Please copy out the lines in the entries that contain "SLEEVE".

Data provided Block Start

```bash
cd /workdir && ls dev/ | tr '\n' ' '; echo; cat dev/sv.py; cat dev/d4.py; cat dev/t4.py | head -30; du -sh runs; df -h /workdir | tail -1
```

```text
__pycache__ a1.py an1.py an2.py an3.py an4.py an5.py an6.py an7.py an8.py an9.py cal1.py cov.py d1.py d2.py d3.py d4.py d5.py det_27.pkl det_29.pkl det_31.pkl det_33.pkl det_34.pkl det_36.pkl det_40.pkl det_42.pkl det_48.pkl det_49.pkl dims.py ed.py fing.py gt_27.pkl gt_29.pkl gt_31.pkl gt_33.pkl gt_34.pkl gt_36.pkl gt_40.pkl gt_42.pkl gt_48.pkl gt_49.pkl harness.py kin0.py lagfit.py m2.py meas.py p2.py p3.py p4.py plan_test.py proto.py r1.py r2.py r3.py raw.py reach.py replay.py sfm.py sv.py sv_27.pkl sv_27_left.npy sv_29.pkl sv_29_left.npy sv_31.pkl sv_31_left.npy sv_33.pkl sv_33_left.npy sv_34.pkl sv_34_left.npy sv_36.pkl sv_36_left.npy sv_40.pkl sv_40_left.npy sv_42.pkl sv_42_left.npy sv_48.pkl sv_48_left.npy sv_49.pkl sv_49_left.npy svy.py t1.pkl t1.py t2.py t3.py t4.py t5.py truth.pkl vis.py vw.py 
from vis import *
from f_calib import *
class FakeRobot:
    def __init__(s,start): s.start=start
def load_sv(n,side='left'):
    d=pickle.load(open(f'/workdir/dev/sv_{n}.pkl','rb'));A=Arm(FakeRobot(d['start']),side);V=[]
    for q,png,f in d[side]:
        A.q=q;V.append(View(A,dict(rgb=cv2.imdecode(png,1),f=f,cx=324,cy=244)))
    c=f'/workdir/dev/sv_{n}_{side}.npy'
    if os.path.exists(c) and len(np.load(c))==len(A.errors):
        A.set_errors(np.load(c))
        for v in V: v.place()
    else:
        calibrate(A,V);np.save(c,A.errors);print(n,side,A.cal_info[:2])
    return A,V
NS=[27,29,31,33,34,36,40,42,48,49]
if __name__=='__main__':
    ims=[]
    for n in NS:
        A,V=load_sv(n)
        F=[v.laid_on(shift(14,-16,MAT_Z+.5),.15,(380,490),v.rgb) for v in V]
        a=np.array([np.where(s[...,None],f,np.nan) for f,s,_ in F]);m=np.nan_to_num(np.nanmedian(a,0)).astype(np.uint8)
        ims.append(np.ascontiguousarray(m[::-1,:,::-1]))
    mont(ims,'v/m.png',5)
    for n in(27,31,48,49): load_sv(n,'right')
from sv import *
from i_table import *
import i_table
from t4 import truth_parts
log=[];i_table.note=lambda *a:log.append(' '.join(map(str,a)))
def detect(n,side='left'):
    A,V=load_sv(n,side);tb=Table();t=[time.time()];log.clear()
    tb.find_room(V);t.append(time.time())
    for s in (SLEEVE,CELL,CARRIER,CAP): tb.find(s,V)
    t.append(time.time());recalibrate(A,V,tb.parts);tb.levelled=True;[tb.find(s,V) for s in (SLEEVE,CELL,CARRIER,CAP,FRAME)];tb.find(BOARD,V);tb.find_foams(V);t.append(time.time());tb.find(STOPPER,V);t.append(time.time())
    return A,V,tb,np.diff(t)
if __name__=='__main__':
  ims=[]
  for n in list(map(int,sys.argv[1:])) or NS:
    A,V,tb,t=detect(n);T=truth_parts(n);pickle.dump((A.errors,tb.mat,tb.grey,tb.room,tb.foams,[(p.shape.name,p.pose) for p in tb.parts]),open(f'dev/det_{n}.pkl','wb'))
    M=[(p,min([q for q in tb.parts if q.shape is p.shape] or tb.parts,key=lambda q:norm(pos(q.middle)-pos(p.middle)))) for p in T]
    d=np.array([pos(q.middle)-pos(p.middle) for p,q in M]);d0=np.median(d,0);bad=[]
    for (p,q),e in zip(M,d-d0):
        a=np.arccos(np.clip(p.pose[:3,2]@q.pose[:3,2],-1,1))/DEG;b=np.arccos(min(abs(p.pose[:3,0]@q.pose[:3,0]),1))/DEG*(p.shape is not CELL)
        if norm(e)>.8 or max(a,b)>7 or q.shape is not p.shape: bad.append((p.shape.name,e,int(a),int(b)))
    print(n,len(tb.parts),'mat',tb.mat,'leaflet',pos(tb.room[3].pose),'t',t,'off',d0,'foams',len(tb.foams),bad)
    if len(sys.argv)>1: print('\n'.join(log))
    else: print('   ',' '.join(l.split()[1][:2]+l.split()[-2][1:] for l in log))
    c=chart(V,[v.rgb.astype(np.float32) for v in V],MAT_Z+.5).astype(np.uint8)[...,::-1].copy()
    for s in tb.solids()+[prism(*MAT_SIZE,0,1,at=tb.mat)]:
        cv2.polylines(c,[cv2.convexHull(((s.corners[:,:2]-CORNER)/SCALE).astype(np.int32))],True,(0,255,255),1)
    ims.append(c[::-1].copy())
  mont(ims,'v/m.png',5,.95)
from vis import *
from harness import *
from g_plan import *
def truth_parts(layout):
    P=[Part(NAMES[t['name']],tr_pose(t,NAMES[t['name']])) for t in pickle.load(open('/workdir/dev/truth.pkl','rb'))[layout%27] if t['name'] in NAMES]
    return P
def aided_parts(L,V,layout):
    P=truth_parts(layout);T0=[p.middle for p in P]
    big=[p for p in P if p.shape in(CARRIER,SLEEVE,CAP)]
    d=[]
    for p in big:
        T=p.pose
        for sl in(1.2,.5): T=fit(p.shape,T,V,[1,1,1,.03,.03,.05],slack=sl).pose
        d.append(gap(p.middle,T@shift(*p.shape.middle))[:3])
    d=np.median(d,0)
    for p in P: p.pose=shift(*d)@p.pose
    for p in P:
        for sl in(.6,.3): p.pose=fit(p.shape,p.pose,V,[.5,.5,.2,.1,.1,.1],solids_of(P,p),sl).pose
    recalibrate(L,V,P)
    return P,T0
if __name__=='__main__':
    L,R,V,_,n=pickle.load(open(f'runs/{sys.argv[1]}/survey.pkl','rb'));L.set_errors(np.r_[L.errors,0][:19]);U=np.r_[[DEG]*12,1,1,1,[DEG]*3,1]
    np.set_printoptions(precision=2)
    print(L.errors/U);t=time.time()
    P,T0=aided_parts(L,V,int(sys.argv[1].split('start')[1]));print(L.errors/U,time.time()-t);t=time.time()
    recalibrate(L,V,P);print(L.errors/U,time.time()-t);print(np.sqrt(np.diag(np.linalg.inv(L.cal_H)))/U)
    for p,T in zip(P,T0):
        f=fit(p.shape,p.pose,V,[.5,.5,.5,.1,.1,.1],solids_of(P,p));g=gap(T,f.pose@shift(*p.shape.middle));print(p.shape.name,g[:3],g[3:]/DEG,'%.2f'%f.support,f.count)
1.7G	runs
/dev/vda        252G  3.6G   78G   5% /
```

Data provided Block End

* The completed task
    for s in (SLEEVE,CELL,CARRIER,CAP): tb.find(s,V)
    t.append(time.time());recalibrate(A,V,tb.parts);tb.levelled=True;[tb.find(s,V) for s in (SLEEVE,CELL,CARRIER,CAP,FRAME)];tb.find(BOARD,V);tb.find_foams(V);t.append(time.time());tb.find(STOPPER,V);t.append(time.time())
    big=[p for p in P if p.shape in(CARRIER,SLEEVE,CAP)]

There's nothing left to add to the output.